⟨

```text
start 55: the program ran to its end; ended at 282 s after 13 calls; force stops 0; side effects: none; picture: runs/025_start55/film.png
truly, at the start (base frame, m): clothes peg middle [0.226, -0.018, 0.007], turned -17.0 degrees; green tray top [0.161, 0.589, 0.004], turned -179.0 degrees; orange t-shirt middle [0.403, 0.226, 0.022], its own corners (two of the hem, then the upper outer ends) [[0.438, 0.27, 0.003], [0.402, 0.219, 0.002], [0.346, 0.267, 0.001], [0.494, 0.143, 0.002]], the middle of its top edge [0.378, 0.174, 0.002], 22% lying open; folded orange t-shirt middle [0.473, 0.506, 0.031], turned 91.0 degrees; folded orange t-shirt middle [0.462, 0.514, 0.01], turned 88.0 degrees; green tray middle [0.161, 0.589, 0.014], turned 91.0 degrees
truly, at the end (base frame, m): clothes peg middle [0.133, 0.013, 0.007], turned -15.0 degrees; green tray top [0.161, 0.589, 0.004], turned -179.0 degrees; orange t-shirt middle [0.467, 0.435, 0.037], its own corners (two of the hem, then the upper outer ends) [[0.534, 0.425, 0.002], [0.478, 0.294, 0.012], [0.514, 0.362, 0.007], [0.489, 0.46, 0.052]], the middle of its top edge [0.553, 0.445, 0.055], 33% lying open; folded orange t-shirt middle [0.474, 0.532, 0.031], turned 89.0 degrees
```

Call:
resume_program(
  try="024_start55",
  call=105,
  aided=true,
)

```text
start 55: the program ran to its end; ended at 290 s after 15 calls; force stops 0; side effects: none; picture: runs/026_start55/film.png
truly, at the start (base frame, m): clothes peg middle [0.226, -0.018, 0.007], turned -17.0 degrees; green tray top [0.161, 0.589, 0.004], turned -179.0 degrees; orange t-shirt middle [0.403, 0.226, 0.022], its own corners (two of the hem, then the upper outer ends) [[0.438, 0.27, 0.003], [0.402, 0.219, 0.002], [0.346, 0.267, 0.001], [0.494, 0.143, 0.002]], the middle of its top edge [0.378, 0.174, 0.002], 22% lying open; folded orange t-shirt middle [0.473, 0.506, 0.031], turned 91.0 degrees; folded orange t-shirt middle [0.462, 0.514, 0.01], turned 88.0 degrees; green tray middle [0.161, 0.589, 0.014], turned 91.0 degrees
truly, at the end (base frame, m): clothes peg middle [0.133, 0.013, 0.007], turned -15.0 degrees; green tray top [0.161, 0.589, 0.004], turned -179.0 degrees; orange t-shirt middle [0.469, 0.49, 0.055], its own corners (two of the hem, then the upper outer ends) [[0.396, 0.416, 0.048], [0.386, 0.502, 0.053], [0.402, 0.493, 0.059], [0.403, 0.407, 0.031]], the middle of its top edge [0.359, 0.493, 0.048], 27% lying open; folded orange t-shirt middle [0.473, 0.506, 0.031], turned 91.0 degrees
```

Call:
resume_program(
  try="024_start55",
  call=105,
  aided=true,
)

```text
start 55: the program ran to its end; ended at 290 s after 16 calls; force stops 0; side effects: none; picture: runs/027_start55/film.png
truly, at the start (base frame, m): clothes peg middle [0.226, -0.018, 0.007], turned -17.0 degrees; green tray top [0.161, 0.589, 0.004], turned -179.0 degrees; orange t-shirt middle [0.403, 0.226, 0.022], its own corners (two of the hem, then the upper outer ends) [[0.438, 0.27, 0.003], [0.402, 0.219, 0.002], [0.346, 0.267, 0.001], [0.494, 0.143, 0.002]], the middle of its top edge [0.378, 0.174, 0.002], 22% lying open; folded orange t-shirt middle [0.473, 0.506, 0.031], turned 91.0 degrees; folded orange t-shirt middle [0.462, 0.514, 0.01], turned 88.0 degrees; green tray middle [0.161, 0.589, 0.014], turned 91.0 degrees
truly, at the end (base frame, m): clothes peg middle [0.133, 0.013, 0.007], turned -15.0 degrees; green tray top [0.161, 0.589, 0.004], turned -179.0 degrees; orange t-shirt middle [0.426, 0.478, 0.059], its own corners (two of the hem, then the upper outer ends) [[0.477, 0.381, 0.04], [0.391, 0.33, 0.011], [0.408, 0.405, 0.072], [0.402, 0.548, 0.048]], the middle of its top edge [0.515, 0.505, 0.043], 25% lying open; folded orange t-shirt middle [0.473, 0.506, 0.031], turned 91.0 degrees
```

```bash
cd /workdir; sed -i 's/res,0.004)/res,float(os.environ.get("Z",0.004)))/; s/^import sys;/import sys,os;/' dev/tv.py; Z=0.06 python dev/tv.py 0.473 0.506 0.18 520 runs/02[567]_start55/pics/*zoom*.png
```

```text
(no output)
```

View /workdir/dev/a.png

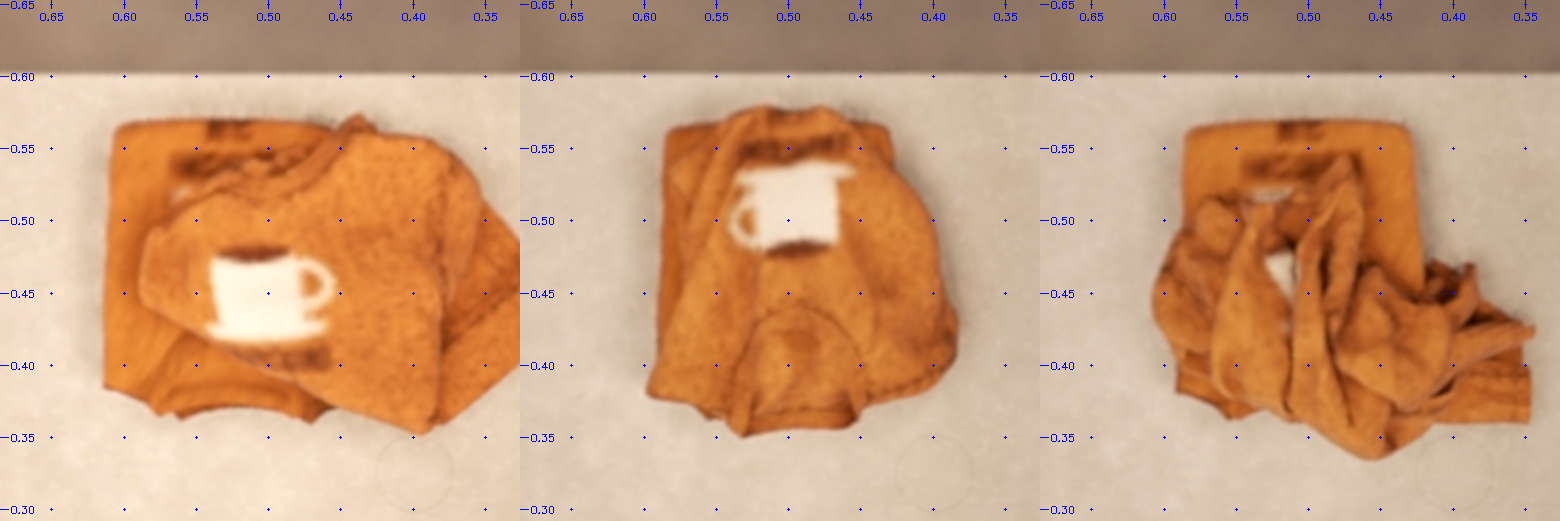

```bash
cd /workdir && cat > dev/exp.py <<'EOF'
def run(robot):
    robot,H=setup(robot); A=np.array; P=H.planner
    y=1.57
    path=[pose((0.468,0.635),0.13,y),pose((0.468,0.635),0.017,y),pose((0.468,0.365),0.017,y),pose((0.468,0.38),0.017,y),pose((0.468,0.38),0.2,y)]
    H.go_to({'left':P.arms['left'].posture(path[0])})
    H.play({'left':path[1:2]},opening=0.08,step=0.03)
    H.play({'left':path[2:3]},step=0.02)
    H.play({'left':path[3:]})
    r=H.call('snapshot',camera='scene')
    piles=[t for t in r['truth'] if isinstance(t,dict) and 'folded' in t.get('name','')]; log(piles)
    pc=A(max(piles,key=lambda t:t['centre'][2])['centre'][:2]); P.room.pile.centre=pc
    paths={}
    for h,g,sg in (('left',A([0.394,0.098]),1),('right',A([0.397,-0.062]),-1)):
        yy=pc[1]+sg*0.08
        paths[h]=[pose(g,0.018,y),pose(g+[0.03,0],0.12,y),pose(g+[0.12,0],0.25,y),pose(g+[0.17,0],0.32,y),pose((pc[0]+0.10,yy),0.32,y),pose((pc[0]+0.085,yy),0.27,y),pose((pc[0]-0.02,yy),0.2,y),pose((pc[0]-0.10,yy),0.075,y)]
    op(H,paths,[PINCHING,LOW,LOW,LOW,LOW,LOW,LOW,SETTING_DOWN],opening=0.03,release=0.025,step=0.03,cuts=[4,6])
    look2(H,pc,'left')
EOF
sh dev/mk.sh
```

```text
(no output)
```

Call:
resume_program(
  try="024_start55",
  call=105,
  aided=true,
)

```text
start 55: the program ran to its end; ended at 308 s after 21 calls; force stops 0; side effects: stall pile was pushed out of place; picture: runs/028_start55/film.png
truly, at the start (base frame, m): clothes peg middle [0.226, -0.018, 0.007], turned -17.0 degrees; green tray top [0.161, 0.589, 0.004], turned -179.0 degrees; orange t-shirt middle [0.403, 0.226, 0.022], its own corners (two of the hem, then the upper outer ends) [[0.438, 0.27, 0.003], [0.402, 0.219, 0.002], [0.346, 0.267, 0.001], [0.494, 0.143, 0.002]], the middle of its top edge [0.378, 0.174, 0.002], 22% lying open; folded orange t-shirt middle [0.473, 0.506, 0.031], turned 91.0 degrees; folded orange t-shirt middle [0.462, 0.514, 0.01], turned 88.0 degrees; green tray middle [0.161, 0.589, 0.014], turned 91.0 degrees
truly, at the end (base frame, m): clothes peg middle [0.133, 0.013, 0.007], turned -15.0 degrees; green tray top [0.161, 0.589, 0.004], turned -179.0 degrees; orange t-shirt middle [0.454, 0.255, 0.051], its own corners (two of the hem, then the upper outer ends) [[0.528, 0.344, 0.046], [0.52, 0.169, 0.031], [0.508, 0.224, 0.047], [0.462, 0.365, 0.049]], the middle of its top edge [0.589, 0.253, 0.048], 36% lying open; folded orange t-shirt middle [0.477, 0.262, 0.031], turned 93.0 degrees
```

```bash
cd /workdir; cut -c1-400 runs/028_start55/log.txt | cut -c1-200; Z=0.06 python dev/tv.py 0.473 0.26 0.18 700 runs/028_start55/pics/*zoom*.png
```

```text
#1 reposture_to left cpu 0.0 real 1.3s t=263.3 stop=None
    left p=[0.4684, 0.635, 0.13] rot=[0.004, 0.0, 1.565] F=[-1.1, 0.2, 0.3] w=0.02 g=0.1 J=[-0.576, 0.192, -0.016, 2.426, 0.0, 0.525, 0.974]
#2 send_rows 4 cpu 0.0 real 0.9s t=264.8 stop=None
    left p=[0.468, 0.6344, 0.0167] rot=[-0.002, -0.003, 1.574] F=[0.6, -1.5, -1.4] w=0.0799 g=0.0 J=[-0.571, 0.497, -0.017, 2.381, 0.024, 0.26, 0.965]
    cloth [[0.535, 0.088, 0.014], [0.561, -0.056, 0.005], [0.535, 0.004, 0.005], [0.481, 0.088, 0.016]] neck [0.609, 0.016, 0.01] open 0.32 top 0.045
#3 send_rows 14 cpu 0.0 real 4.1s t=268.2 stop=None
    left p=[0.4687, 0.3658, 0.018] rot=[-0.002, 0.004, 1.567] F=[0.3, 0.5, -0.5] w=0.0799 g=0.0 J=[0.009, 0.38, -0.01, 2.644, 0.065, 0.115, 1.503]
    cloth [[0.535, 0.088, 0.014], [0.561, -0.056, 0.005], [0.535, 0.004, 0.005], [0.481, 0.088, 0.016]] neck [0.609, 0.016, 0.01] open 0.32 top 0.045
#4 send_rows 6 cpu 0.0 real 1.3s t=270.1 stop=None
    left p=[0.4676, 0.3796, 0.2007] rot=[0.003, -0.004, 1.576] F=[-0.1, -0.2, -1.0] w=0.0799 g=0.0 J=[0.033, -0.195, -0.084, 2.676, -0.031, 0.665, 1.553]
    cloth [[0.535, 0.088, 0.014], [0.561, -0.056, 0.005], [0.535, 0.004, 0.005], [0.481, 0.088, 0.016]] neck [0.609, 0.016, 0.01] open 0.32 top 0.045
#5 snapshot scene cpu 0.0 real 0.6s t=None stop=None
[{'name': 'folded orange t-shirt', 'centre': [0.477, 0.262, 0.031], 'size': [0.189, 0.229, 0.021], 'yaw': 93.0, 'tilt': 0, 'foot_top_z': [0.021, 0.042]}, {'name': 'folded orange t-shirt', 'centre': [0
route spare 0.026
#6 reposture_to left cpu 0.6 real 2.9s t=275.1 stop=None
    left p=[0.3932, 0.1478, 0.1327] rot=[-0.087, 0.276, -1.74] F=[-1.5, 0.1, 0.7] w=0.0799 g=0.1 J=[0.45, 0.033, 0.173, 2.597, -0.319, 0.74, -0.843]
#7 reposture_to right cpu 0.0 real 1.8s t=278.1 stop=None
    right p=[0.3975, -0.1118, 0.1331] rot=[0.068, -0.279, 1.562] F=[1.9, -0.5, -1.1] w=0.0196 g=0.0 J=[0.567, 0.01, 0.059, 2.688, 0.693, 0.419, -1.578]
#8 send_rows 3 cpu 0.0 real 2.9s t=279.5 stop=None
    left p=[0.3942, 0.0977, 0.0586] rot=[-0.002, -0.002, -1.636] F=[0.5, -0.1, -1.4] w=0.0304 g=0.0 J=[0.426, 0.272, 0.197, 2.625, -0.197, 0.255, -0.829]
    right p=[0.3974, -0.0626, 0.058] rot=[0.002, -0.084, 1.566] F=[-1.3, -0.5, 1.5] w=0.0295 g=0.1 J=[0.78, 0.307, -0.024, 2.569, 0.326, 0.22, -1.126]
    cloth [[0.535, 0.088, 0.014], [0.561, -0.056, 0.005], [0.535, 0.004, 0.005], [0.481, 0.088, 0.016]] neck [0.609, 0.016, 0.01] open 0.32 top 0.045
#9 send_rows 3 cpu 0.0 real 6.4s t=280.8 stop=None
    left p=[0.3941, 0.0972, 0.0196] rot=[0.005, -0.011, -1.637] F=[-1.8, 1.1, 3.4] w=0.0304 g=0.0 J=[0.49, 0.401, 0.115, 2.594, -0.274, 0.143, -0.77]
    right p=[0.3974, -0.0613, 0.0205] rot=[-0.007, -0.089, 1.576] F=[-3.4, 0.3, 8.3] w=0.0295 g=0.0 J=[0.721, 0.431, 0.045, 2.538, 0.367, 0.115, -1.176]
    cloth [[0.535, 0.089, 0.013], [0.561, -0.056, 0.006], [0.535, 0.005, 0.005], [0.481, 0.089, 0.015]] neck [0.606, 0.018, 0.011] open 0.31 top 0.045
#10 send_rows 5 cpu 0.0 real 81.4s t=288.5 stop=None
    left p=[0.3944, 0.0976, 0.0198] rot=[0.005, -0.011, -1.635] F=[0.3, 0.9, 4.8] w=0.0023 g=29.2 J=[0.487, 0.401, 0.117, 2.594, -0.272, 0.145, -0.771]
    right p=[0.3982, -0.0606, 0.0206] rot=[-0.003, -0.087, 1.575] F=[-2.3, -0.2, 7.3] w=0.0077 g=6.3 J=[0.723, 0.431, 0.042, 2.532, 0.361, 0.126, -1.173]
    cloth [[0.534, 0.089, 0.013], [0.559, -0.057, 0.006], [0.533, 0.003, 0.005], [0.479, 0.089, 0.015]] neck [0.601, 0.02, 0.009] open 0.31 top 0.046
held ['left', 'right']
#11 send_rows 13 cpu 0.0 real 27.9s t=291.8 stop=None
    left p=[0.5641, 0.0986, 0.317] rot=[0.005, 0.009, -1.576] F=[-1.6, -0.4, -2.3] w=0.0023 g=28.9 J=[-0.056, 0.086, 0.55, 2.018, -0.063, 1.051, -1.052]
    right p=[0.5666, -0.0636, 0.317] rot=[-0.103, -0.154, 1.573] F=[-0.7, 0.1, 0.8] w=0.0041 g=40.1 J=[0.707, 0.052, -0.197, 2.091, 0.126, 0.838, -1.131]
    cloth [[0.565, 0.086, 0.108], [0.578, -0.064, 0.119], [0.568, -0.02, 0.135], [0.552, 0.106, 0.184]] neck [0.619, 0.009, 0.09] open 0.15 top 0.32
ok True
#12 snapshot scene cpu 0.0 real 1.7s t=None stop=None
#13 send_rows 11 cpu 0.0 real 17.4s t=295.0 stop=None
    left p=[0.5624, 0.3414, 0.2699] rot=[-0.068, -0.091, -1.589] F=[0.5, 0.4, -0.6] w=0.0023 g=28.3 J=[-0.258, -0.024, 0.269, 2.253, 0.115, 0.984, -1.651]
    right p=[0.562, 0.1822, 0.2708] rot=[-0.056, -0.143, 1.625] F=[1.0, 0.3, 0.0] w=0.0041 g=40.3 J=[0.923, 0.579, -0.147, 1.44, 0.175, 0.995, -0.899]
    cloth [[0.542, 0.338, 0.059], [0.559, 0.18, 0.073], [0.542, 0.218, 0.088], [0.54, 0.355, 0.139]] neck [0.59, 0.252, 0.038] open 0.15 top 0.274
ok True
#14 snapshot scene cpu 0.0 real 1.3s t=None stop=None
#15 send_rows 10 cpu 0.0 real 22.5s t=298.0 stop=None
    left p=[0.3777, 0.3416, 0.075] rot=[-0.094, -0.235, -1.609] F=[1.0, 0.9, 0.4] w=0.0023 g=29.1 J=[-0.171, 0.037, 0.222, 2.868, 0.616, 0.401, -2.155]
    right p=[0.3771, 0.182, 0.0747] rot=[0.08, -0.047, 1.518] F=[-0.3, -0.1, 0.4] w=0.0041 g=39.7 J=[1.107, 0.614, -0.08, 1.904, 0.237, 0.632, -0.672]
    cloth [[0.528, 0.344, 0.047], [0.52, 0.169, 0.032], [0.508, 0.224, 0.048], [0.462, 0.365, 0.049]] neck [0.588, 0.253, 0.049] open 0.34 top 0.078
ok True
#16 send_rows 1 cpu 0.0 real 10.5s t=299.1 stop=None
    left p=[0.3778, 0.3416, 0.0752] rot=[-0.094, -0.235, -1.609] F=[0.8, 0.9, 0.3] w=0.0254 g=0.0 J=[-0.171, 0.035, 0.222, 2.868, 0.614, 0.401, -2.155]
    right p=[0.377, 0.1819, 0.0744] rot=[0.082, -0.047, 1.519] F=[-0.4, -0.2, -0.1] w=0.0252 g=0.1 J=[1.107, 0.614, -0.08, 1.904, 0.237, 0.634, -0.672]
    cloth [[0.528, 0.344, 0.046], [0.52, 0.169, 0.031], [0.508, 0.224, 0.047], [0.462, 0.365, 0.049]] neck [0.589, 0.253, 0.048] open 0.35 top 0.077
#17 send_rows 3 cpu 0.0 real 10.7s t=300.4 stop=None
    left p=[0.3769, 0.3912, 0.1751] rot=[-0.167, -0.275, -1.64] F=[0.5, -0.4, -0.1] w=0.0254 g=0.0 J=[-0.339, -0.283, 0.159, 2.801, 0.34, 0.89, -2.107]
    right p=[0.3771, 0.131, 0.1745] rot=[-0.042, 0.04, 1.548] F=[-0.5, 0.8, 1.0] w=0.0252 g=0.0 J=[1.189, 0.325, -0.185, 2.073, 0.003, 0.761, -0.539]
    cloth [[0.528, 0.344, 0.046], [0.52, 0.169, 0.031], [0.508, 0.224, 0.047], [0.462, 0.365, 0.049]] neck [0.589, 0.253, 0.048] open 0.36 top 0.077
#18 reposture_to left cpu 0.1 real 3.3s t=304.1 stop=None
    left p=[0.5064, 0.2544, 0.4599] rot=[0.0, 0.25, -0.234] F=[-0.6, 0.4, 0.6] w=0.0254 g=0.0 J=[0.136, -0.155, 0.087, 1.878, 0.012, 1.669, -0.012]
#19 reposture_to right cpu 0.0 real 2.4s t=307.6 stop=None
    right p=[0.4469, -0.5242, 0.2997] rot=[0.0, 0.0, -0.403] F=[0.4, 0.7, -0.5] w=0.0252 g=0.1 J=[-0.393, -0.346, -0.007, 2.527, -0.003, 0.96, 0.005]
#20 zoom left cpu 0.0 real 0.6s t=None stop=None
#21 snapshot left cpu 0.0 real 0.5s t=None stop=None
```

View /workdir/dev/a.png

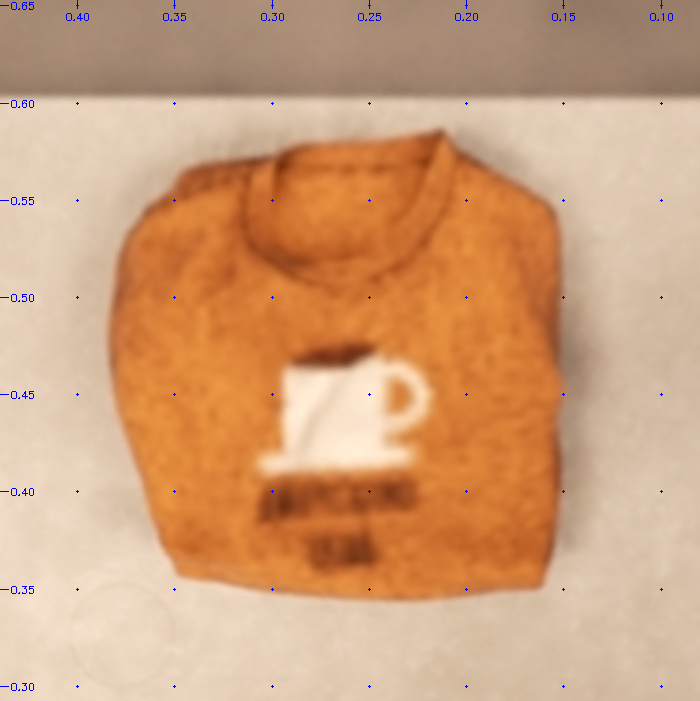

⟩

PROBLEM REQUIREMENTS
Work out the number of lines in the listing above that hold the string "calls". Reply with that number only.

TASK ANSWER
4